10) Buddha Nature, Individuality, and Service

     Buddhist universalism and our common human nature.

Buddhism affirms that all of us share a common human nature, known as Buddha Nature, that is much deeper and more enduring than anything that separates us. The Dharma enables all people to connect with this common humanity and to recognize it in one another; and then to nourish it in ourselves and all those we may meet in this life. Our lineage is a universal spiritual tradition offered to anyone who wishes to study, practice, and take up the journey. Today, those who have opened themselves to this lineage come from over a hundred countries in North and South America, Africa, Europe, the Middle East, India, Southeast Asia, Australasia, and the Far East. They reflect a brilliant and mind stopping array of races, ethnic groups, countries and cultures, societies, religious backgrounds, political beliefs, life stages, genders, sexual orientations, and health conditions. All are welcome.

     The sacred individuality of each.

The common human nature that we all share is not biased or limited by our particular histories, politics, or relative identities. It is defined instead by an awareness that is open and unconditioned, within which we can fully see and appreciate others just as they are, no matter how different from us they may be. Buddhism also holds that each of us is ultimately a unique individual and cannot be reduced to any collective. Because of our universal humanity, we are able to know others in all their individuality, without judgment or criticism, and we can feel empathy and love for them just as they are. And we can be amazed and nourished by their own incomparable experience of being human.

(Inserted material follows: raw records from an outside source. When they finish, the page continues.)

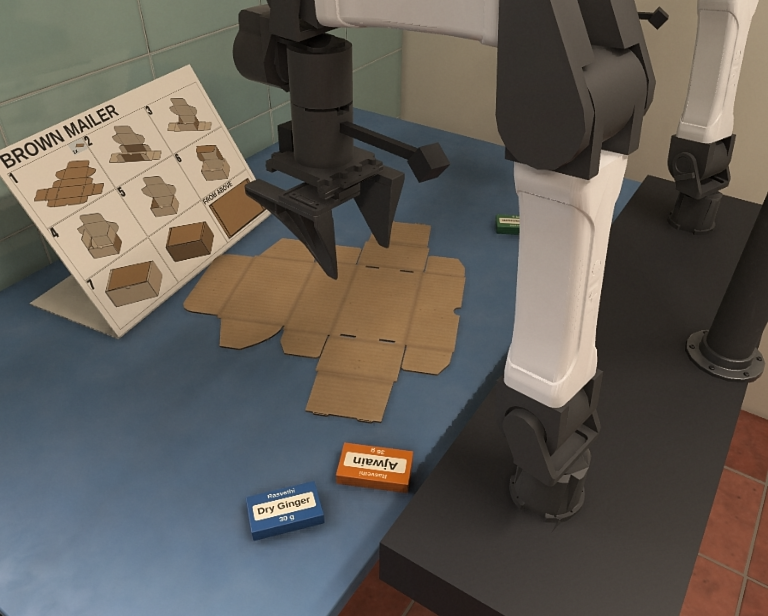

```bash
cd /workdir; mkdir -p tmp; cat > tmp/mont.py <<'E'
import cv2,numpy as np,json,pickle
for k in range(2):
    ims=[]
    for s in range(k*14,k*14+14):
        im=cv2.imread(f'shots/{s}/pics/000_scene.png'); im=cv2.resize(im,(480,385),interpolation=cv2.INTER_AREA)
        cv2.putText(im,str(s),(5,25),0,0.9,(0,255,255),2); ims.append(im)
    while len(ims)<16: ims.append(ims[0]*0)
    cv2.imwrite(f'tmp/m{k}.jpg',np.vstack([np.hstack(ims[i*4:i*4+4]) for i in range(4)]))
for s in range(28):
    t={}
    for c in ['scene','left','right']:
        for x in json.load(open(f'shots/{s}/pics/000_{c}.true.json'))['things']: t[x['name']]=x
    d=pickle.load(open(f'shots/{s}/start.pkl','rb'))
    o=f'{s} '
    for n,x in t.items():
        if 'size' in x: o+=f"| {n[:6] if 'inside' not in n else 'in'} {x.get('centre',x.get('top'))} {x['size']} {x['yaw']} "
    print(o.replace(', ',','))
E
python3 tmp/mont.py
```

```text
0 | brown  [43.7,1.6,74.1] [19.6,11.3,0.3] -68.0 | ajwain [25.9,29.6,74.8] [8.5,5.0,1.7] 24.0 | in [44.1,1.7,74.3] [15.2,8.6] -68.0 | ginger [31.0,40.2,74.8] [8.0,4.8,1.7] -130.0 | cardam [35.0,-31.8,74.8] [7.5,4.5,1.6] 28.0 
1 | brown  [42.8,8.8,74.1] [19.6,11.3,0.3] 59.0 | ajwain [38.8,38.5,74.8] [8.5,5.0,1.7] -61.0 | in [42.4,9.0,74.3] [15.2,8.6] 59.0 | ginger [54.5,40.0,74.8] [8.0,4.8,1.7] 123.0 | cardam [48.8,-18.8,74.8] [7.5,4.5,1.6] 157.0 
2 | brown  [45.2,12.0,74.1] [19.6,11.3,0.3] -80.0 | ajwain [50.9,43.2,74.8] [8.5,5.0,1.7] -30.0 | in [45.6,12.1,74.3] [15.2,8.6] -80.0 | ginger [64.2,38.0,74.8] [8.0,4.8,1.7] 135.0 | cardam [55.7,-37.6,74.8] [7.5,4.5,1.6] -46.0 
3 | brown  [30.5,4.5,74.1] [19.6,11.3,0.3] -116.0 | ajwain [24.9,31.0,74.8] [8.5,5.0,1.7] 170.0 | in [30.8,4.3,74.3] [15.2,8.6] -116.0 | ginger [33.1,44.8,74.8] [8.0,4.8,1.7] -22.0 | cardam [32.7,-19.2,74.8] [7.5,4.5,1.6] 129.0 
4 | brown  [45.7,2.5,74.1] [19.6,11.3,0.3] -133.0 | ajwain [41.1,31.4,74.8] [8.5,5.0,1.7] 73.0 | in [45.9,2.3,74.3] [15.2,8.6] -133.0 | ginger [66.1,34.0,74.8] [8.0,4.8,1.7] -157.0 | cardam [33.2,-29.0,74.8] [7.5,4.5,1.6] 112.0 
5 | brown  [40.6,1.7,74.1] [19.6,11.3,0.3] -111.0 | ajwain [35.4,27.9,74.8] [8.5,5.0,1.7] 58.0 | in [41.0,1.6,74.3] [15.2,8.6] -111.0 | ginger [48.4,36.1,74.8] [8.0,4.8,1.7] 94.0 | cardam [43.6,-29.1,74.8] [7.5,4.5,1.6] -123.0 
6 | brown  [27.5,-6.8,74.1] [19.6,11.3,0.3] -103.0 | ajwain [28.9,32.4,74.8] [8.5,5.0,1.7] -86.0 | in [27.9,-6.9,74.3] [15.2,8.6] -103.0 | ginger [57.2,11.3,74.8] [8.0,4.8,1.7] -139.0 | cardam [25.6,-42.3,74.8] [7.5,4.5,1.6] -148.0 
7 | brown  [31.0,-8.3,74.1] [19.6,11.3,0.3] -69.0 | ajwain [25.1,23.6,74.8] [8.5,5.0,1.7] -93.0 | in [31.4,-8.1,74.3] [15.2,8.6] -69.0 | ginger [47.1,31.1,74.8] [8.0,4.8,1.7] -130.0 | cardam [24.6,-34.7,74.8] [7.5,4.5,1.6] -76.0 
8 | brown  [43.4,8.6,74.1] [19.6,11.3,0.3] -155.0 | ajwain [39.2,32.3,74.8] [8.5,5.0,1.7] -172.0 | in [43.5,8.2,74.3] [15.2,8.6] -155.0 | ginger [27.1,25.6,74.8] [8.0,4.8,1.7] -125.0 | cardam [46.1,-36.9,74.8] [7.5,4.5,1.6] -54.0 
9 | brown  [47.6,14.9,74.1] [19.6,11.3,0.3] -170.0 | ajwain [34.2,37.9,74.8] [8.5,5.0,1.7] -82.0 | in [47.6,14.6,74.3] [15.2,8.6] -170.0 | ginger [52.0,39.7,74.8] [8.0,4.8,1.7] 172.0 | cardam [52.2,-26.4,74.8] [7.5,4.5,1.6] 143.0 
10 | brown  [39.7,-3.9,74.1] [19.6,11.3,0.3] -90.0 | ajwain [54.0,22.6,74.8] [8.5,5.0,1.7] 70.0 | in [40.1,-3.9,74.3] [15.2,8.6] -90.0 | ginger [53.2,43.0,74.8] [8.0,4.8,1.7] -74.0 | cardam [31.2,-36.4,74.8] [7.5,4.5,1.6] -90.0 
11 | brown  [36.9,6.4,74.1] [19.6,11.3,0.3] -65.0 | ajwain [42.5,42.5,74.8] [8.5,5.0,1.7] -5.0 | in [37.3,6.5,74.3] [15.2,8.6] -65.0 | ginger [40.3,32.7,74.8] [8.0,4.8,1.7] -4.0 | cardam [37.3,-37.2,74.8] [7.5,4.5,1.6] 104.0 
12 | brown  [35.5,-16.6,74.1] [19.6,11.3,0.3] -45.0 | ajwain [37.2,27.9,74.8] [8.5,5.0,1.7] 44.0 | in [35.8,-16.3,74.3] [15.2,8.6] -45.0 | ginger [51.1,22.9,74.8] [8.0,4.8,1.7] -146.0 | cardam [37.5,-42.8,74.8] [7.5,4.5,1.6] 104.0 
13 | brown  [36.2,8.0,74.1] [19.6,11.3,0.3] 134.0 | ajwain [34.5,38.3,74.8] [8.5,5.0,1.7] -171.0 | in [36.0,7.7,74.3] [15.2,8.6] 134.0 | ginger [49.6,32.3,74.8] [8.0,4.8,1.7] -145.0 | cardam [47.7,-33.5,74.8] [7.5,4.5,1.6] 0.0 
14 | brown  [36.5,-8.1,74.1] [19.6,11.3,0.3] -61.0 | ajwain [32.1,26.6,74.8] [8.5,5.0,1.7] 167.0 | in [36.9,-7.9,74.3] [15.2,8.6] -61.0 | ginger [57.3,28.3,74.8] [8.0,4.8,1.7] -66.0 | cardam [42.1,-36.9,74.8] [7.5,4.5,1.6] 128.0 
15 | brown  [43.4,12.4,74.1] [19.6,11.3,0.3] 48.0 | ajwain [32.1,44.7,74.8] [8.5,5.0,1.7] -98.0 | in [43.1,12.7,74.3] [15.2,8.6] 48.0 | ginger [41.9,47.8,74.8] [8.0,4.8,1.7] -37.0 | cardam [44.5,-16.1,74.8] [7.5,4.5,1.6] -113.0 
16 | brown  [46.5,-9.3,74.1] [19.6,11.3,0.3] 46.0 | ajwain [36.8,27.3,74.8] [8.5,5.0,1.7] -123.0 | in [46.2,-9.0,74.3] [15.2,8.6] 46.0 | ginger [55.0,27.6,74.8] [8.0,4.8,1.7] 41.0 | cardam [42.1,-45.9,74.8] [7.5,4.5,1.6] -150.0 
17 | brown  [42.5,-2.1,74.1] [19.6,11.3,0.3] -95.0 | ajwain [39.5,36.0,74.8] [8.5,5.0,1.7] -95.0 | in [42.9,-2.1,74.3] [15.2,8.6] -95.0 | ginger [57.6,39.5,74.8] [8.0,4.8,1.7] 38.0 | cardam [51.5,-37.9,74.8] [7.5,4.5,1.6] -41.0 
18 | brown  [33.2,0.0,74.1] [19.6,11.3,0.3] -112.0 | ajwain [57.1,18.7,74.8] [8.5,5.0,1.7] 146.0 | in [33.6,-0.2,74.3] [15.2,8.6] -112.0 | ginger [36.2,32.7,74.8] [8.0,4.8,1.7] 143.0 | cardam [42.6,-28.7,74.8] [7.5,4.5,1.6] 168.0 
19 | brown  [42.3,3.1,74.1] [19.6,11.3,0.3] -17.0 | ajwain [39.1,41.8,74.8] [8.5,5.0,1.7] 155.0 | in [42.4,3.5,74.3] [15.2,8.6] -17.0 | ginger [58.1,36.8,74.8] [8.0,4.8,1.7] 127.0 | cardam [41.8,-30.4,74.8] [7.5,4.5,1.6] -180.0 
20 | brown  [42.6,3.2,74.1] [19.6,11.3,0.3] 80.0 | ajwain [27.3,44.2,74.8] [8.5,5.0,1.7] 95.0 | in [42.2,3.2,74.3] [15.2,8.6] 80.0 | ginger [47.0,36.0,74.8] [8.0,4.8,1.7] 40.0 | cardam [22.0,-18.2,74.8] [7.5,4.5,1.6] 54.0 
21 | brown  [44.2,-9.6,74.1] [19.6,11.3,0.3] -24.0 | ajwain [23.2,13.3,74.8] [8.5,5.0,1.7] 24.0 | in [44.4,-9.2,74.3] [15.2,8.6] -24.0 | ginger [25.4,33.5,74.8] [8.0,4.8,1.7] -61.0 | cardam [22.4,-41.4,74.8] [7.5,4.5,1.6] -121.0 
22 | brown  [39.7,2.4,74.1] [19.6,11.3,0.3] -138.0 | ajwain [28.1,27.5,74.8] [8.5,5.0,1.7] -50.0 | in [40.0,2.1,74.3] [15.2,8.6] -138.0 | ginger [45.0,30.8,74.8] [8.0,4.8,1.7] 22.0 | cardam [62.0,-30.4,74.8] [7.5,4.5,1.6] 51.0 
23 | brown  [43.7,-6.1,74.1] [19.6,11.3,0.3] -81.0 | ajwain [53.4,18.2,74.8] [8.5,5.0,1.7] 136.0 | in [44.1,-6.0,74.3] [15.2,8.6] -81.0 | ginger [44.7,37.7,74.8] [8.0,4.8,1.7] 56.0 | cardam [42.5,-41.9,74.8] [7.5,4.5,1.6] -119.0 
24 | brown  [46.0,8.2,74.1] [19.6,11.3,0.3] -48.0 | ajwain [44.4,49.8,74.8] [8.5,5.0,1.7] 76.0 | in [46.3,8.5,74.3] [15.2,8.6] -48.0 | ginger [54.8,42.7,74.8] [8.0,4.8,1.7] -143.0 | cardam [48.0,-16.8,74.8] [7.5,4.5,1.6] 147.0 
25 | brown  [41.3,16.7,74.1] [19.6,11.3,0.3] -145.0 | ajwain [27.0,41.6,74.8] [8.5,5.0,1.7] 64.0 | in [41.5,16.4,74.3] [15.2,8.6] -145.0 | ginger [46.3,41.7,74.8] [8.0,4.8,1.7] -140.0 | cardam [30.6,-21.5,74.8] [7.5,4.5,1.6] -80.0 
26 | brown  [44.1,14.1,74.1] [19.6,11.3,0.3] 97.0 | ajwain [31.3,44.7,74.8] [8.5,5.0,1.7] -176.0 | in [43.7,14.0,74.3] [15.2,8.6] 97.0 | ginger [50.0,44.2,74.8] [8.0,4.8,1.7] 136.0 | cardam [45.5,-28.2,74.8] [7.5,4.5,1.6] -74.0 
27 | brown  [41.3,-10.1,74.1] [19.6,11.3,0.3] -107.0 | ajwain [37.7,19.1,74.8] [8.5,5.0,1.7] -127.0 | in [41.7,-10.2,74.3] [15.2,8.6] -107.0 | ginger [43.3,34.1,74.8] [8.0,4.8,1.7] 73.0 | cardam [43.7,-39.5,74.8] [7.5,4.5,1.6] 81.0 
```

     Engaging the larger world, Buddhist style.

That all people should have equal access to a dignified, resourced, and fulfilling human life is a given in modern Buddhism and in our lineage. Buddhism itself has a distinctive approach to social action that we follow. It lays a ground, as mentioned, of teachings and practices that help us develop our own capacities of receiving, seeing, appreciating, and loving others. For Buddhism, this unlocks our innate human inspiration to help others and is the most effective foundation of all our more external engagements to alleviate human inequality and suffering. In fact, inspired by this nurturing and rejuvenating foundation, among the global Dharma Ocean community, individuals pursue virtually every form of social engagement imaginable.

—Dr. Reggie Ray, Crestone, CO, September 9,  2021

Endnotes:

[1] From the “Drub-Gyu” section of the revised 2005 Vajrayana Training Intensive Volume I transcript, 66-67.

[2] See Reginald Ray, “The Three Lineages,” Buddhadharma. December 1, 2005. Available on Lion’s Roar.

[3] For an excellent, in-depth discussion of this topic, see “The Role of the Teacher in Tibetan Buddhism: A Reader’s Guide to the Teacher-Student Relationship” on the Shambhala Publications website.